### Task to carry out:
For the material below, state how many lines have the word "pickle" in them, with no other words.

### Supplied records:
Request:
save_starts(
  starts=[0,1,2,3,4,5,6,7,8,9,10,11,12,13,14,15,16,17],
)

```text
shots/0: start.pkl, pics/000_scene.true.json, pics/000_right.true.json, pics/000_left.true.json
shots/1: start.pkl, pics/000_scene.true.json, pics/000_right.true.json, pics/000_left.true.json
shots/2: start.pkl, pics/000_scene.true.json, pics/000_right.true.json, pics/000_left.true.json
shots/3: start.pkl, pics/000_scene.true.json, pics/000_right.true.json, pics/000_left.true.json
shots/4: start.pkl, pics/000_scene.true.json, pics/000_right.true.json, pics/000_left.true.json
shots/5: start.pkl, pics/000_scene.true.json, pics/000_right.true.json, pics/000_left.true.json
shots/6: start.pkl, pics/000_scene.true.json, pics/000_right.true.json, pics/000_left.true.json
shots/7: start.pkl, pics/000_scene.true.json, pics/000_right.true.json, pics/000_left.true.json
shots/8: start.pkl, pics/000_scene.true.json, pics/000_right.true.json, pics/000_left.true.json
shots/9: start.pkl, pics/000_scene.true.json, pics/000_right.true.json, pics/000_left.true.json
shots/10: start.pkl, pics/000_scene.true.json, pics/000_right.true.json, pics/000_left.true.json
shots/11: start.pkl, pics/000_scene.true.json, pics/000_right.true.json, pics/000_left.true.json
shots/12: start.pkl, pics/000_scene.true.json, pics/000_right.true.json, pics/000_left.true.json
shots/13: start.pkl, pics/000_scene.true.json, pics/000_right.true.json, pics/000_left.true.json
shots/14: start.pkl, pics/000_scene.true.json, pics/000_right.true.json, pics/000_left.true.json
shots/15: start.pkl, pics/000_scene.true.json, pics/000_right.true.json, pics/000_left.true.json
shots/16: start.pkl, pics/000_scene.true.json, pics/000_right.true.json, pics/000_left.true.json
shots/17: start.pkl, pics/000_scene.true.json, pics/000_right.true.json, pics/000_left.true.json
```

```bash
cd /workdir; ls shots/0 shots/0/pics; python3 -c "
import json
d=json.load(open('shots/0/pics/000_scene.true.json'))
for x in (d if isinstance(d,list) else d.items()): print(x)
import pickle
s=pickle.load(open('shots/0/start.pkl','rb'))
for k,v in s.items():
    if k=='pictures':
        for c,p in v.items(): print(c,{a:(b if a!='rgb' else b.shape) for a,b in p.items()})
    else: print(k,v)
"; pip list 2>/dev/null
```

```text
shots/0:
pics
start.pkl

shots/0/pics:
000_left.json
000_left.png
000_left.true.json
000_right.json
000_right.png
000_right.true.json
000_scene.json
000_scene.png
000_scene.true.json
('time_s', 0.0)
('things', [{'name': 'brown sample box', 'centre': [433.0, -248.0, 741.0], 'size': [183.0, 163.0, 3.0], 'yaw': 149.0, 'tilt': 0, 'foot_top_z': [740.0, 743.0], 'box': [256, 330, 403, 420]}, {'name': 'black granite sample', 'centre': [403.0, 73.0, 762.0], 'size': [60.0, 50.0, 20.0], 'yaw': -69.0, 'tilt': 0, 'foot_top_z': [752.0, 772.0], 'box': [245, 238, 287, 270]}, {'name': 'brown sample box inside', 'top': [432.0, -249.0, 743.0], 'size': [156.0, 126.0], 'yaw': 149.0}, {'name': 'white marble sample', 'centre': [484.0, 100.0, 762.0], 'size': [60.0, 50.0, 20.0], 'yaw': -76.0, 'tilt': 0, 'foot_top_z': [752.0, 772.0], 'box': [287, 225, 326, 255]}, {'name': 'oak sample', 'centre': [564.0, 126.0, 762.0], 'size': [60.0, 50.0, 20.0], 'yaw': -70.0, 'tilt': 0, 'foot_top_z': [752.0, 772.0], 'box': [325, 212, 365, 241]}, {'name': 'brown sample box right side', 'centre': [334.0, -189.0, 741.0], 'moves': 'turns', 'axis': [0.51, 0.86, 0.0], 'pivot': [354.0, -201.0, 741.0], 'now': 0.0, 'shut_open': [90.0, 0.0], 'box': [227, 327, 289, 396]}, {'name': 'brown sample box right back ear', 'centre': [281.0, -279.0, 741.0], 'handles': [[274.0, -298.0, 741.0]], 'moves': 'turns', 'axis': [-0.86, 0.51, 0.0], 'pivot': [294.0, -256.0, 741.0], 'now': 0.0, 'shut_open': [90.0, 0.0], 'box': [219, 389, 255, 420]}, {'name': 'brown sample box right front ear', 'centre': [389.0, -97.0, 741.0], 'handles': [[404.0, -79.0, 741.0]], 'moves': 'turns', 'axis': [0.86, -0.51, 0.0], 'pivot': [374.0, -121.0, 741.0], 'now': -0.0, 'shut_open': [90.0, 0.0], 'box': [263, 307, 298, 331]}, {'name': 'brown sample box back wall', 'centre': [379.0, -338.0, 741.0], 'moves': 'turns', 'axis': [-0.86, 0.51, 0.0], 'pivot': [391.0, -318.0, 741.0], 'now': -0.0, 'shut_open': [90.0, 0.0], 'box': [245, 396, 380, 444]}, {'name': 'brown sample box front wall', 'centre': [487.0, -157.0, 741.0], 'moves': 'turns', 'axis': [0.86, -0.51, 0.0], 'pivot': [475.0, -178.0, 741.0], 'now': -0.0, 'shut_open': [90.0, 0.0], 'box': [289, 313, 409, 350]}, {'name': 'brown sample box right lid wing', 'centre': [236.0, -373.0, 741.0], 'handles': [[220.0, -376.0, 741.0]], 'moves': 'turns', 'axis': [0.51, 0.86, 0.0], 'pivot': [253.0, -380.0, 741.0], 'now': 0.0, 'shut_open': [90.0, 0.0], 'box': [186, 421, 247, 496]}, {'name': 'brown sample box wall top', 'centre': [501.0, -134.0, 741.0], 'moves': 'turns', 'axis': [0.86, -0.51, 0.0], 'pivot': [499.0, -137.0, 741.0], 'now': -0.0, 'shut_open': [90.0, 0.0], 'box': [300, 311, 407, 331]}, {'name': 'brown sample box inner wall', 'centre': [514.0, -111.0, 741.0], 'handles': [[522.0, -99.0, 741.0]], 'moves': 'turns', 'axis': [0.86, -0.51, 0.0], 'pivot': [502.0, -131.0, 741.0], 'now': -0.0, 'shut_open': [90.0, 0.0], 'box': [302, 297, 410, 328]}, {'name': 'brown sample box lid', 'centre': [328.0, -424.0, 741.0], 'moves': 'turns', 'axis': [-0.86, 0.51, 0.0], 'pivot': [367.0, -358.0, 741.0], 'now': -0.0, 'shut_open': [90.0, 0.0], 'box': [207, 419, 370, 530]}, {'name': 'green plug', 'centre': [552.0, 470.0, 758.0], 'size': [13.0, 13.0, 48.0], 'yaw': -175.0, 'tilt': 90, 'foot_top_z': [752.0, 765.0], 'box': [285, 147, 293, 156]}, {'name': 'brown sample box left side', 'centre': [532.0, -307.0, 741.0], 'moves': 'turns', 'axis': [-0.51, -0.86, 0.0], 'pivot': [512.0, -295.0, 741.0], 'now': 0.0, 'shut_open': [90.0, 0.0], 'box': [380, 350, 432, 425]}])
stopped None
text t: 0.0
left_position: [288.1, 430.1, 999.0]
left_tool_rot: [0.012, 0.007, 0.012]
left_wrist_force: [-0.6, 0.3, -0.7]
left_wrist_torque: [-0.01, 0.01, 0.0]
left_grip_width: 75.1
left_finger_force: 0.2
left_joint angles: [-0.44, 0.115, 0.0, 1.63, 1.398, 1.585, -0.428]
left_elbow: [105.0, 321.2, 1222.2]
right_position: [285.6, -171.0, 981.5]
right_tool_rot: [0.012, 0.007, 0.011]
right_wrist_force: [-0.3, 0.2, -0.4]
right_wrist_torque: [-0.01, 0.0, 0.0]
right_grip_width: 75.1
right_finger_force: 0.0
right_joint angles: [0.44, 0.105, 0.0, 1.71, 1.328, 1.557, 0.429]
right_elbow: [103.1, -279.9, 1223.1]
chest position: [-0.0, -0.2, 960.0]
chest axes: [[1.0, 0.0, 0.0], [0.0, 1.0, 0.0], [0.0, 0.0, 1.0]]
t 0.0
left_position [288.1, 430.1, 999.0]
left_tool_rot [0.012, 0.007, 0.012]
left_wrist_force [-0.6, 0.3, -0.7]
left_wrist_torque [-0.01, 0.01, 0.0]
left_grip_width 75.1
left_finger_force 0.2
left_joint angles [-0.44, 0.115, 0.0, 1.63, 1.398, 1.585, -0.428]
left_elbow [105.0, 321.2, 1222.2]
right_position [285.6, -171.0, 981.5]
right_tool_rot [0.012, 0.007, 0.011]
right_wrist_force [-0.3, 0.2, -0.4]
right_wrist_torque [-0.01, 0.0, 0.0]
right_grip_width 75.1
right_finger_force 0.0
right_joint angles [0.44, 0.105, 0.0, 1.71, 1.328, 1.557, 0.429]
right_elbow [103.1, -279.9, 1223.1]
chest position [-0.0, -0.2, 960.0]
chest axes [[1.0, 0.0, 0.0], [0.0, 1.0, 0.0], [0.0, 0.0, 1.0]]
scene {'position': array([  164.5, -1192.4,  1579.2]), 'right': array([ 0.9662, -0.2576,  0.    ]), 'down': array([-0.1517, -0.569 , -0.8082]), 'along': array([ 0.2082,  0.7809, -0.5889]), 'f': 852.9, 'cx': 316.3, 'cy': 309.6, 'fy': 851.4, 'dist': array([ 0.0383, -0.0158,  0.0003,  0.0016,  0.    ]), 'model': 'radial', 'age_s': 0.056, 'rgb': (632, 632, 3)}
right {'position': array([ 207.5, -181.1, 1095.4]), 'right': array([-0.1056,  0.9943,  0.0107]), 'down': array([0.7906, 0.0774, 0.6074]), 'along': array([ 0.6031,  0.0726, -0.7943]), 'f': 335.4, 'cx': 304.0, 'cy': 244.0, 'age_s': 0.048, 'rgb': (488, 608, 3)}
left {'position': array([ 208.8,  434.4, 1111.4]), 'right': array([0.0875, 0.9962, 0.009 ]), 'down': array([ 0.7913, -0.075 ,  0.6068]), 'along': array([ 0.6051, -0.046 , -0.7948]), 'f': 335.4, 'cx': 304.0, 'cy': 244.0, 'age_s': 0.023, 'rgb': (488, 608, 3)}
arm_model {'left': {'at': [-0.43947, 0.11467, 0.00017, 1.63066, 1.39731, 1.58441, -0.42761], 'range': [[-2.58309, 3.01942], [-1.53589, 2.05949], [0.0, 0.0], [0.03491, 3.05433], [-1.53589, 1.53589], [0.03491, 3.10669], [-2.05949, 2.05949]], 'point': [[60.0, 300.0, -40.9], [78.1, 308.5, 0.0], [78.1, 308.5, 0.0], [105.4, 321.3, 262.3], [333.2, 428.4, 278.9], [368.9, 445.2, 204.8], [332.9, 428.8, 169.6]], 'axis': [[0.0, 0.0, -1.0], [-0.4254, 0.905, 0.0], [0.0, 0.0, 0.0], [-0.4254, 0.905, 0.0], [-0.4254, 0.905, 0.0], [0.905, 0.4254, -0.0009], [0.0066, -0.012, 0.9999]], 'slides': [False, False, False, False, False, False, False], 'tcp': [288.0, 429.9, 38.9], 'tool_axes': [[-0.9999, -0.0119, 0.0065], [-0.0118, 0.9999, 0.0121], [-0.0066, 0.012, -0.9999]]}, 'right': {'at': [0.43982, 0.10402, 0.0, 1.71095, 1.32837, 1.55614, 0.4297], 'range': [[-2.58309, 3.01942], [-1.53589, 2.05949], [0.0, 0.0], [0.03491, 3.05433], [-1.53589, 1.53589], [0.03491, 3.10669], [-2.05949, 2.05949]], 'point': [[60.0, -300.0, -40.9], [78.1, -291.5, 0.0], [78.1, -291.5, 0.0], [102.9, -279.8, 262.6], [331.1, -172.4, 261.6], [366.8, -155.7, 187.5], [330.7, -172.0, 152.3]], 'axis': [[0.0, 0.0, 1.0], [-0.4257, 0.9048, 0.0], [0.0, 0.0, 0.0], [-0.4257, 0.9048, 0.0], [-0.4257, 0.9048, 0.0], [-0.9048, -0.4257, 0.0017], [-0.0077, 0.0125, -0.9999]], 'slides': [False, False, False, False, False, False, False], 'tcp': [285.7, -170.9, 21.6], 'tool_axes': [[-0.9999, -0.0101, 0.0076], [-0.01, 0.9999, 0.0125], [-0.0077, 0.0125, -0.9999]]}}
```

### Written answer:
2